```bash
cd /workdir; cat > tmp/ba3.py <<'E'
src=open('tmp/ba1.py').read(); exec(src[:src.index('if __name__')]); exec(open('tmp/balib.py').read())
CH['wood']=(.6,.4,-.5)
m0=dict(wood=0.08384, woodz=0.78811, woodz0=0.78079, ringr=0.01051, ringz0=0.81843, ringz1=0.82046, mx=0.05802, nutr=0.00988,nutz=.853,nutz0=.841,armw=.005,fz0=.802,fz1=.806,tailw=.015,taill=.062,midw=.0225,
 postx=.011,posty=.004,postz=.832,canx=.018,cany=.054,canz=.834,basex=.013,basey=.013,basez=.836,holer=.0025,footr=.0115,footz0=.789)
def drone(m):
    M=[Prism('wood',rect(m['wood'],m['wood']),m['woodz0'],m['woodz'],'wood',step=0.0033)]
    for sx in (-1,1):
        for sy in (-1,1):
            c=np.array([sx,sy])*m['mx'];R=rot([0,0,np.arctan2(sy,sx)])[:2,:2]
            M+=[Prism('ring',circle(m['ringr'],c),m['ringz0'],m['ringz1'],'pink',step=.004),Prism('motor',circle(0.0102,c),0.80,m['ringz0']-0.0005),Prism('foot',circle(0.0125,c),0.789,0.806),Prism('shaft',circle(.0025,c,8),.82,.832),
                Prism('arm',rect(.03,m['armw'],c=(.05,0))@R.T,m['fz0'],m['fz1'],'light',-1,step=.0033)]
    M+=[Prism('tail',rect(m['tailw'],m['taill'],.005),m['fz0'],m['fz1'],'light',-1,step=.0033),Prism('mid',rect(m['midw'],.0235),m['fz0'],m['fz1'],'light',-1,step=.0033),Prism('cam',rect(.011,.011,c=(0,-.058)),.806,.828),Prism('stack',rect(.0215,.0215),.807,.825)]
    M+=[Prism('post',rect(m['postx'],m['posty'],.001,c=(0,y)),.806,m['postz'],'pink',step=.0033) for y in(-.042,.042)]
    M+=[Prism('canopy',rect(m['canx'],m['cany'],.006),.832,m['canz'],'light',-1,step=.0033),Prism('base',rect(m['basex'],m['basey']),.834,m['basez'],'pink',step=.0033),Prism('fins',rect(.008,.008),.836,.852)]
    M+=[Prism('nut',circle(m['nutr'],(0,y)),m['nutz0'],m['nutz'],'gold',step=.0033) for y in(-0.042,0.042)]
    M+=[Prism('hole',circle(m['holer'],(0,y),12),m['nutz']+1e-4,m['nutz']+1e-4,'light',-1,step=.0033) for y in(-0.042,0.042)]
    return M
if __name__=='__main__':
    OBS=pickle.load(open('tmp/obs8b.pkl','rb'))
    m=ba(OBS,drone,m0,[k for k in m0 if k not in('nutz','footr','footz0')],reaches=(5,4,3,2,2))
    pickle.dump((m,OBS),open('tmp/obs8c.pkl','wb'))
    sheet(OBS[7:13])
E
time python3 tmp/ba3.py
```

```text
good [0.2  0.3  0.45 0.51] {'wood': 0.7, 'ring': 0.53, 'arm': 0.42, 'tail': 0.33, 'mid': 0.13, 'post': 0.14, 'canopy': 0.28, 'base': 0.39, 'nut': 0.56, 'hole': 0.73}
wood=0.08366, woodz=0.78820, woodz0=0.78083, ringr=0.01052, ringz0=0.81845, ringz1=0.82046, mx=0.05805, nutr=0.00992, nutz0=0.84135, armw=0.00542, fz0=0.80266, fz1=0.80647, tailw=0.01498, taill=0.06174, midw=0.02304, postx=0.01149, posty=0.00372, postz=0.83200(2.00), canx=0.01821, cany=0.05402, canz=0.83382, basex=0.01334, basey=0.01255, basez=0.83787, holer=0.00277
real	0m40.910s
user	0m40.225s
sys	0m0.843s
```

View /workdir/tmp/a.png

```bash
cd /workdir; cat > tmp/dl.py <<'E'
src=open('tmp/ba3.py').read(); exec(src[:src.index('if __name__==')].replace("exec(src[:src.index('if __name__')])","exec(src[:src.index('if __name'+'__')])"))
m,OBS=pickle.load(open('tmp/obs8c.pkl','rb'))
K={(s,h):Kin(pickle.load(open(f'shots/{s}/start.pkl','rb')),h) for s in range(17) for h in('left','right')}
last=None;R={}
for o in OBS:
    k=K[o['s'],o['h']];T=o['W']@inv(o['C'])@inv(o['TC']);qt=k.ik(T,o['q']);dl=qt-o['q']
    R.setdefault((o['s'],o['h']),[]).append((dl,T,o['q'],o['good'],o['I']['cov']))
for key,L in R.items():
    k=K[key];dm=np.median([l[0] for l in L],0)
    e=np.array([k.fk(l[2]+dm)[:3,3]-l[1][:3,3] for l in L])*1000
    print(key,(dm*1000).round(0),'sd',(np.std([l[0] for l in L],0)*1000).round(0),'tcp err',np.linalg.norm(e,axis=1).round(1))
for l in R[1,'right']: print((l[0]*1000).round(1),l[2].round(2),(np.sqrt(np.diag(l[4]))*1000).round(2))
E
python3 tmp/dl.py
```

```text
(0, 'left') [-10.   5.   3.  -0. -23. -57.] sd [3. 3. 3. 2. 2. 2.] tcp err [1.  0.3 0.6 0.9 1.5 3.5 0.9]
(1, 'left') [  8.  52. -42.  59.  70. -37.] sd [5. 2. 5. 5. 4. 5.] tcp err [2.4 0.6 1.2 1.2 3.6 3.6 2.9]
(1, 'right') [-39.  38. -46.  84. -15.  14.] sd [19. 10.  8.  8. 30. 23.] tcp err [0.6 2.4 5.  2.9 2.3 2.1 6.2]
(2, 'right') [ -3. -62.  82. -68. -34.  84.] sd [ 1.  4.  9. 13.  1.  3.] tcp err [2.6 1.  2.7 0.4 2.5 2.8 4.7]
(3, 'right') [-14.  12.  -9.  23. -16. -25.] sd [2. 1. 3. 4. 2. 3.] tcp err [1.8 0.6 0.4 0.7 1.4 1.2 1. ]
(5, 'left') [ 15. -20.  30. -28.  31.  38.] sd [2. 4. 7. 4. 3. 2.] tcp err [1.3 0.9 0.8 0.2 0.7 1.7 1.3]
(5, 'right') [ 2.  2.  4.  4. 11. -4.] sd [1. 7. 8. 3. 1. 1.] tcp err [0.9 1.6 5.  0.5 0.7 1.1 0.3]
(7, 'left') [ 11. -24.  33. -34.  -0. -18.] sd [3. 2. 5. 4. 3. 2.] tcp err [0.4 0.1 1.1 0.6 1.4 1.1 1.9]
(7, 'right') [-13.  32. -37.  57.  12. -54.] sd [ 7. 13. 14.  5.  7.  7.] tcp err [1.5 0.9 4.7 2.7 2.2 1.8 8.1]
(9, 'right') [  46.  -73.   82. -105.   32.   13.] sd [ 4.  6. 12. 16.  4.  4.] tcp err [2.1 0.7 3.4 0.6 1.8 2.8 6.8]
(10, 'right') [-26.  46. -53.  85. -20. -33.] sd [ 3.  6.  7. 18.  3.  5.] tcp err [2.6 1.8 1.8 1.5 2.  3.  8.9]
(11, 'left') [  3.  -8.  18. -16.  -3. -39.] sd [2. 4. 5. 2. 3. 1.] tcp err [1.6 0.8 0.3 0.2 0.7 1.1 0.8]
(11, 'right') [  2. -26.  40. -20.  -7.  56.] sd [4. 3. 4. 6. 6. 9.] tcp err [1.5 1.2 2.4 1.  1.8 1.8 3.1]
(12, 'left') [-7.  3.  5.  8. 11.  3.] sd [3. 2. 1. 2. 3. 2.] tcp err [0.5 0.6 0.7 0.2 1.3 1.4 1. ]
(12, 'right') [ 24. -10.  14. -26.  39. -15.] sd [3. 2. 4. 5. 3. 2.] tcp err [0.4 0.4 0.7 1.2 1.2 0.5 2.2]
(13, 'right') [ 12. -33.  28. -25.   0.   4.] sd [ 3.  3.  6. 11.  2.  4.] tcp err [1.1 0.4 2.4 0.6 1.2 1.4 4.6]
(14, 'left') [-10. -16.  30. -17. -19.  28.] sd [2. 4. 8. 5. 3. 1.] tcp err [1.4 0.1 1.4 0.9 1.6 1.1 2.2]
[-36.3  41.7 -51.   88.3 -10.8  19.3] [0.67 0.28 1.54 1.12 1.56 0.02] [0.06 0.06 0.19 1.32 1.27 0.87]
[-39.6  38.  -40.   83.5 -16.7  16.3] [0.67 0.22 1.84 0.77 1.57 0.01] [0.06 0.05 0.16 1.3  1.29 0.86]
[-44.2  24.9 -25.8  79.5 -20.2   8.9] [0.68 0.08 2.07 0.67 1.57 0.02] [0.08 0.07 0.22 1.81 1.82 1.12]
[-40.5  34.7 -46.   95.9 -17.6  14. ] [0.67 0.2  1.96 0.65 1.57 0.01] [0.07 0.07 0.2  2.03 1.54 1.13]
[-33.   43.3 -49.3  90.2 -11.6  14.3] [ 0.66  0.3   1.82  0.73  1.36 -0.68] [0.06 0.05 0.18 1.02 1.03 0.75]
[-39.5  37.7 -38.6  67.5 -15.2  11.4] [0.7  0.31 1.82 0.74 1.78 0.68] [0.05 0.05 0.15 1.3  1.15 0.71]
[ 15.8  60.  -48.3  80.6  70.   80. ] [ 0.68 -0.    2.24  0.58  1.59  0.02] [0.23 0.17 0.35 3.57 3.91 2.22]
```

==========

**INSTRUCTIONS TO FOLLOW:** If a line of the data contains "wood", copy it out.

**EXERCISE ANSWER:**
CH['wood']=(.6,.4,-.5)
m0=dict(wood=0.08384, woodz=0.78811, woodz0=0.78079, ringr=0.01051, ringz0=0.81843, ringz1=0.82046, mx=0.05802, nutr=0.00988,nutz=.853,nutz0=.841,armw=.005,fz0=.802,fz1=.806,tailw=.015,taill=.062,midw=.0225,
    M=[Prism('wood',rect(m['wood'],m['wood']),m['woodz0'],m['woodz'],'wood',step=0.0033)]
good [0.2  0.3  0.45 0.51] {'wood': 0.7, 'ring': 0.53, 'arm': 0.42, 'tail': 0.33, 'mid': 0.13, 'post': 0.14, 'canopy': 0.28, 'base': 0.39, 'nut': 0.56, 'hole': 0.73}
wood=0.08366, woodz=0.78820, woodz0=0.78083, ringr=0.01052, ringz0=0.81845, ringz1=0.82046, mx=0.05805, nutr=0.00992, nutz0=0.84135, armw=0.00542, fz0=0.80266, fz1=0.80647, tailw=0.01498, taill=0.06174, midw=0.02304, postx=0.01149, posty=0.00372, postz=0.83200(2.00), canx=0.01821, cany=0.05402, canz=0.83382, basex=0.01334, basey=0.01255, basez=0.83787, holer=0.00277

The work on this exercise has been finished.